使っている画材は同じなんですが、『カバサンチとアドバルーン』には黒い線でキャラクターを縁取っているので、見た目の印象が違うと思います。
塗り方も『カバサンチとアドバルーン』は軽いタッチで塗るように意識しましたね。「ぎっしり描きすぎないで、空間を空けてください!」って編集からお願いされたので(笑)。
なんか、文溪堂さんでは、原画よりもラフのときの方が、評判が良いんですよ。適度に力が抜けていて。原画だとどうしても描き込みたい、埋め尽くしたいって変なサービス精神が出ちゃうんです。1枚、2枚は楽しいけど、全ページそれが続くと読者の方の息が詰まっちゃう。うまく力を抜く描き方を今後は見つけていかなきゃと思っています。
─── 阿部さんはアニメの美術監督という本職をお持ちですが、美術監督というのはどんなお仕事なんですか?
美術監督はキャラクターに合わせて、キャラの住む舞台設定をする。アニメの世界を生み出す係という感じです。
─── アニメの世界に入られたきっかけは?
元々、絵を描くのは大好きだったんです。小学校3年生くらいのときにゴッホの絵に出合って衝撃を受けて、油絵を使って絵の模写ばかりしている子どもだったんですよ。その頃にはすでに自分は絵を生業にするんだという自覚がありました。背景の世界に入ったのは高校生のとき。最初はアルバイトでした。当時の高校生の一般的なアルバイトって日給500円だったんです。でも、背景のバイトは1枚描くと500円もらえた。非常に割が良かったんです。僕は1日大抵10枚くらいは描けるから…かなり稼いでいたイヤな子どもでしたね(笑)。
それからずっと背景の仕事を続けて、23才のときにはもう美術監督だったんです。
だからアニメの世界ではあまり苦労していないんですよ。あんまり怒られたこともないし…絵本が一番怒られていますね…(笑)。
─── そうなんですか(笑)?
編集さんにああせい、こうせいとバンバンダメ出しされてますから…。もしかしたら、アニメ業界の監督よりも厳しいかもしれないですよ…(笑)。

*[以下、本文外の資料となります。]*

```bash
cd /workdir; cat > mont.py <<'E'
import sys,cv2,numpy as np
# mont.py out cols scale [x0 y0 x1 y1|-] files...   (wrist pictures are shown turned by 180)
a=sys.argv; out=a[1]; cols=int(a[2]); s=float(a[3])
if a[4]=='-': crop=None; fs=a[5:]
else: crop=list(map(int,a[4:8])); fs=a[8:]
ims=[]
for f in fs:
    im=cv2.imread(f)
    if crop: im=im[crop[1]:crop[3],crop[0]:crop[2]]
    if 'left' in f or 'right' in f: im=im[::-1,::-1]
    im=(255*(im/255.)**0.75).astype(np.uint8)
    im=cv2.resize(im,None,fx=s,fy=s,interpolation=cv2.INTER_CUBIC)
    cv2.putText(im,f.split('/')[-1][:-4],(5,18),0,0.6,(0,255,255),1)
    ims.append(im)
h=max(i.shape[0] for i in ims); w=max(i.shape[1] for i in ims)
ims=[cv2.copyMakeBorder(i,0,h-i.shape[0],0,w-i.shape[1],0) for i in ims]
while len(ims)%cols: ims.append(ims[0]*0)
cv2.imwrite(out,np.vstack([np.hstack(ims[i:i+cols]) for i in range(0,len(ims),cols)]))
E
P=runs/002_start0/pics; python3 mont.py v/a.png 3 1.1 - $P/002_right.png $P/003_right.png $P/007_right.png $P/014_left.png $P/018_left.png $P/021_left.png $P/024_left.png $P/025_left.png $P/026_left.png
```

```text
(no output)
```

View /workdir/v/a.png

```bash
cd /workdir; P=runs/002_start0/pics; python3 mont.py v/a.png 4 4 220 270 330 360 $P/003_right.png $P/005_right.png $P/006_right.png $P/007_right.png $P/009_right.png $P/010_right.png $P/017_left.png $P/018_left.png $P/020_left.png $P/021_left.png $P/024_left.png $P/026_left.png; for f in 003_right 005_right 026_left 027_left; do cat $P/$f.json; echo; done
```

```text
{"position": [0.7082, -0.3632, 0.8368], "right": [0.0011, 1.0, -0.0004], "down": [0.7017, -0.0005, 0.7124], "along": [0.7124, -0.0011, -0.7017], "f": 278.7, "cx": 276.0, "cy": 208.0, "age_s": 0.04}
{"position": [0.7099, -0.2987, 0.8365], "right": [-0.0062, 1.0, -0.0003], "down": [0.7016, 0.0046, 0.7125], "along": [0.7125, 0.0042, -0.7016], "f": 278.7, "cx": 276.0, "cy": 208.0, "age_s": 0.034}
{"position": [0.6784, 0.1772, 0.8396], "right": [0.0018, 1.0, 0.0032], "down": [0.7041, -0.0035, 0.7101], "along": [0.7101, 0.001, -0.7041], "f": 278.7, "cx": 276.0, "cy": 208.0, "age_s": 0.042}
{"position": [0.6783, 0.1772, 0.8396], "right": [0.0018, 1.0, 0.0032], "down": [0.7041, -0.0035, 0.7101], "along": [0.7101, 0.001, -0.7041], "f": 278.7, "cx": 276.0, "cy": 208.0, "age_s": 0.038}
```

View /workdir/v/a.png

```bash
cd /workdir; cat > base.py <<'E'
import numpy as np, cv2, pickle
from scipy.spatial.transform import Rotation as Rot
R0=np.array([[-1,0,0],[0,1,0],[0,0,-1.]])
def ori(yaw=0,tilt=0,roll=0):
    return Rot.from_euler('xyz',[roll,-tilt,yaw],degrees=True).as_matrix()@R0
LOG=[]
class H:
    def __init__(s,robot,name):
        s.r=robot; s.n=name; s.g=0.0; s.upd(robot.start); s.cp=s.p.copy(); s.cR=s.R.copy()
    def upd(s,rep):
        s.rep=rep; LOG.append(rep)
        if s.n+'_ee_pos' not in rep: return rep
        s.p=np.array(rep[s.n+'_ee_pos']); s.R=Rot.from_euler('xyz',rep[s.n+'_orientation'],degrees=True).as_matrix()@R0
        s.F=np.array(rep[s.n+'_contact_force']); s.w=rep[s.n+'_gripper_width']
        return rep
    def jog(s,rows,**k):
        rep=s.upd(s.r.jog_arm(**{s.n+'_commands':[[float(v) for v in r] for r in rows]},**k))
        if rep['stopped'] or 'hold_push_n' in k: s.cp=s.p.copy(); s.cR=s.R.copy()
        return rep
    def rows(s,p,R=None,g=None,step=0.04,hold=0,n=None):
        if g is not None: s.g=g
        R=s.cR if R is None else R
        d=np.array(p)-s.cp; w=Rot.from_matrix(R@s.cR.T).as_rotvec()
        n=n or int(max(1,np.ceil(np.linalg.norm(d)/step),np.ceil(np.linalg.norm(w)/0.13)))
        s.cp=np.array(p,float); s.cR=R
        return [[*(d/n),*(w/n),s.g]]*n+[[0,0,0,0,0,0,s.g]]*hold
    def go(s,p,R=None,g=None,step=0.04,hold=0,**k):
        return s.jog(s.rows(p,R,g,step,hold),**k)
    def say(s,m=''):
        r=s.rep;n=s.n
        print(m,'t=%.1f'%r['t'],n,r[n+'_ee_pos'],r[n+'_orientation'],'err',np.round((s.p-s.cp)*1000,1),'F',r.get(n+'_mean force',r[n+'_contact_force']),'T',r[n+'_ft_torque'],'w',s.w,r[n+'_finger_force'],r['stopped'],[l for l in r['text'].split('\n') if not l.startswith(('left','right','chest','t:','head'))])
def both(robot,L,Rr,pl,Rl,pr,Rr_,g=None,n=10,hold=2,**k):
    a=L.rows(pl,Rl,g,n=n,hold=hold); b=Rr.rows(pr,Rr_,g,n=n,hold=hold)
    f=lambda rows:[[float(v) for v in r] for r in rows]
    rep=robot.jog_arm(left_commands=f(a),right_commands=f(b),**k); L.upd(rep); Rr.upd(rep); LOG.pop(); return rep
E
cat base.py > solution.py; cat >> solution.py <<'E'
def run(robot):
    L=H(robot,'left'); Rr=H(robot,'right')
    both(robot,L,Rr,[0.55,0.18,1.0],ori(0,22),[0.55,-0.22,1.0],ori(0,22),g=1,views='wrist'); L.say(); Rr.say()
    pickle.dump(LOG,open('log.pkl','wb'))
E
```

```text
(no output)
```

─── それはきっと期待の表れに違いないと思います(笑)!
今までに2作の絵本を出してきて、改めて阿部さんが感じる絵本の魅力、面白さって何でしょうか?
いつも不思議に思うのは、発売から随分経った頃に売れ出す絵本があるじゃないですか。そういうのはアニメの世界にはほとんど見られないので、面白いですよね。
いつ発売されたか、古いか新しいかは関係ない、合う時代に来たときに再注目される可能性があることに魅力を感じます。
─── 今後はどのような絵本を作っていきたいですか?
まだ絵本作家になりたてなので…(笑)。これから本腰入れて、絵本作家を目指そうかなって思っています。今は『カバサンチとアドバルーン』の続編を構想中で、それを仕上げることが第一ですが、安野光雅さんやピカソのように、年齢によって色んなタッチが描ける、そういう絵本作家になりたいと思います。
─── ありがとうございます。阿部さんのご活躍を、今後も絵本ナビは追っていきたいと思います。今回ご紹介いただいた2作も大プッシュです!
本当ですか?そうしたら、このインタビューを見てくださった方に原画プレゼントしちゃいます!
─── うわ!本当ですか!?
はい。是非!
抽選で3名様に原画プレゼント!
【原画プレゼント告知】
対象期間中、絵本『カバサンチとアドバルーン』、『ブリと虹のほのお』をご購入された方の中から、抽選で各3名様(『カバサンチとアドバルーン』『ブリと虹のほのお』)に阿部行夫さん直筆の原画色紙をプレゼントいたします!!
皆さん、貴重なこの機会をお見逃しなく。
対象期間: 2012年8月2日(木)〜2012年8月16日(木)
←見本として私達にも描いていただいちゃいました!!本当にすごい原画です…
【Information】
©2012「グスコーブドリの伝記」製作委員会/ますむら・ひろし阿部さんが美術監督をされた映画「グスコーブドリの伝記」が全国公開中です。
7月7日全国ロードショー
【編集後記】
取材前に現在公開中の映画「グスコーブドリの伝記」を試写会で観させて頂きました。そのあまりにも壮大で美しい背景に圧倒されてしまって、こんなすごい美術監督さんに何をお伺いしたらいいのか…尻込みをしてしまいそうだったのです。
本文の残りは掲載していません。